The School for Atheists
- First edition (German)
- Author: Arno Schmidt
- Original title: Die Schule der Atheisten
- Translator: John E. Woods
- Language: German
- Genre: Novel
- Publisher: Green Integer (English Edition)
- Publication date: 1972
- Publication place: Germany
- Published in English: 2001
- Media type: Print (Paperback)
- Pages: 301 pp
- ISBN: 1-892295-96-2

= The School for Atheists =

1972 novel by Arno Schmidt

The School for Atheists: A Novella=Comedy in 6 Acts (Die Schule der Atheisten) is a novel by Arno Schmidt. It was originally published in German in 1972. It was translated into English by John E. Woods in 2001, published by Green Integer.

==Summary==
The novel is presented as an experimental drama, making extensive use of Schmidt's playful language and typography.
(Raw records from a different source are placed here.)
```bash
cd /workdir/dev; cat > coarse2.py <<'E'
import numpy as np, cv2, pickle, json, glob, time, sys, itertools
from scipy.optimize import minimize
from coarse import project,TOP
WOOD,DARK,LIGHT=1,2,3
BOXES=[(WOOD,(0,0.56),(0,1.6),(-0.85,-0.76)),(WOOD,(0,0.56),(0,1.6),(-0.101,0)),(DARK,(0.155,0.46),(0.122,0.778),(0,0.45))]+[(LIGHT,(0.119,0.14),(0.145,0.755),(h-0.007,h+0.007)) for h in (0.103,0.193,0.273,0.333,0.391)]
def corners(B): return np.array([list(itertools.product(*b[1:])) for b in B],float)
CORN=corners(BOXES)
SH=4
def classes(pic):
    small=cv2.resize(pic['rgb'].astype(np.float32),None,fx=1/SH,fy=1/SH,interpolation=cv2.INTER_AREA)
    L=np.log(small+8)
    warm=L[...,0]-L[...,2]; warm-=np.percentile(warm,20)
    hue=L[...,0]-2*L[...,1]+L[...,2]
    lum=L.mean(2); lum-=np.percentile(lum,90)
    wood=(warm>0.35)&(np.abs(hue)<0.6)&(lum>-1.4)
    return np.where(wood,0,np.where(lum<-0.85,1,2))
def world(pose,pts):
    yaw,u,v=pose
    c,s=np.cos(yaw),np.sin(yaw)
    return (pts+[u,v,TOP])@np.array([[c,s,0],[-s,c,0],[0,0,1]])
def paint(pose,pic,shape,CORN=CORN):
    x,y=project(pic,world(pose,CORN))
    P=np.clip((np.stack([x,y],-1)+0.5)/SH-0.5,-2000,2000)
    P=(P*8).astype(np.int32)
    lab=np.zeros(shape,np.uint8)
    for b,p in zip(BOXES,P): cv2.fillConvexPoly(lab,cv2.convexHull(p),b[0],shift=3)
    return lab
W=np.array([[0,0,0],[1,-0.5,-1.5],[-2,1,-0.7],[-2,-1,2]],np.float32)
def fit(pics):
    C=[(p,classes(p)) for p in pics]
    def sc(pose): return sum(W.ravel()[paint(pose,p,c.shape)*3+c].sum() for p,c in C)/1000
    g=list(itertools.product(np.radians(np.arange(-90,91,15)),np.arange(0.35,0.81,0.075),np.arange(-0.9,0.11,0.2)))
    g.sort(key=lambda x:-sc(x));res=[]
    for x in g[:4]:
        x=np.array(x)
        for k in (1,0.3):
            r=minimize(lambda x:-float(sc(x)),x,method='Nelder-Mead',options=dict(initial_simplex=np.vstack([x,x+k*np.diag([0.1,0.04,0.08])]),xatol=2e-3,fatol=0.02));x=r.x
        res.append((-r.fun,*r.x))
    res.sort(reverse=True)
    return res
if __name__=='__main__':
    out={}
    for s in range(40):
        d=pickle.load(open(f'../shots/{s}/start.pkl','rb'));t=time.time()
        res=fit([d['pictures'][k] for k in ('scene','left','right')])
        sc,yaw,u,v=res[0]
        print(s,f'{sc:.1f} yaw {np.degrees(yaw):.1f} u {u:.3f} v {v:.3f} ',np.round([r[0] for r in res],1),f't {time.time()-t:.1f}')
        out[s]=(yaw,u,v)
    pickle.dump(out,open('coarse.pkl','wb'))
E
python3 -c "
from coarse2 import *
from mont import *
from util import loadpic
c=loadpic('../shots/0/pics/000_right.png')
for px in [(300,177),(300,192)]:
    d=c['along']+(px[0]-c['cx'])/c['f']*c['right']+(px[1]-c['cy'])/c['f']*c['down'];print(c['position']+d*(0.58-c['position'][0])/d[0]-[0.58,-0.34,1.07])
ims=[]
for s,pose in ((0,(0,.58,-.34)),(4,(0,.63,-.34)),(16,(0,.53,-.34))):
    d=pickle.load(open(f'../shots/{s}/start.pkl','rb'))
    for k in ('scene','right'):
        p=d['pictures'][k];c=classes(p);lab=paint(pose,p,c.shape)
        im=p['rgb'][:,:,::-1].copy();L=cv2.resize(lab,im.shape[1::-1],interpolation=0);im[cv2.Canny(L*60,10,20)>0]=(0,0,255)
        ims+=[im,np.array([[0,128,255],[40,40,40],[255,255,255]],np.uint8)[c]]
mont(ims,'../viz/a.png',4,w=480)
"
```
The story is set in 2014 and it concerns a summit of world leaders. The summit is held at the home of William T. Kolderup in Tellingstedt. A nested narrative in this story is that of the adventures of Kolderup and the mother of Isis, the American Secretary of State. In Kolderup's story, the ship that carries him and the mother of Isis is wrecked, testing the atheistic beliefs of the stranded characters.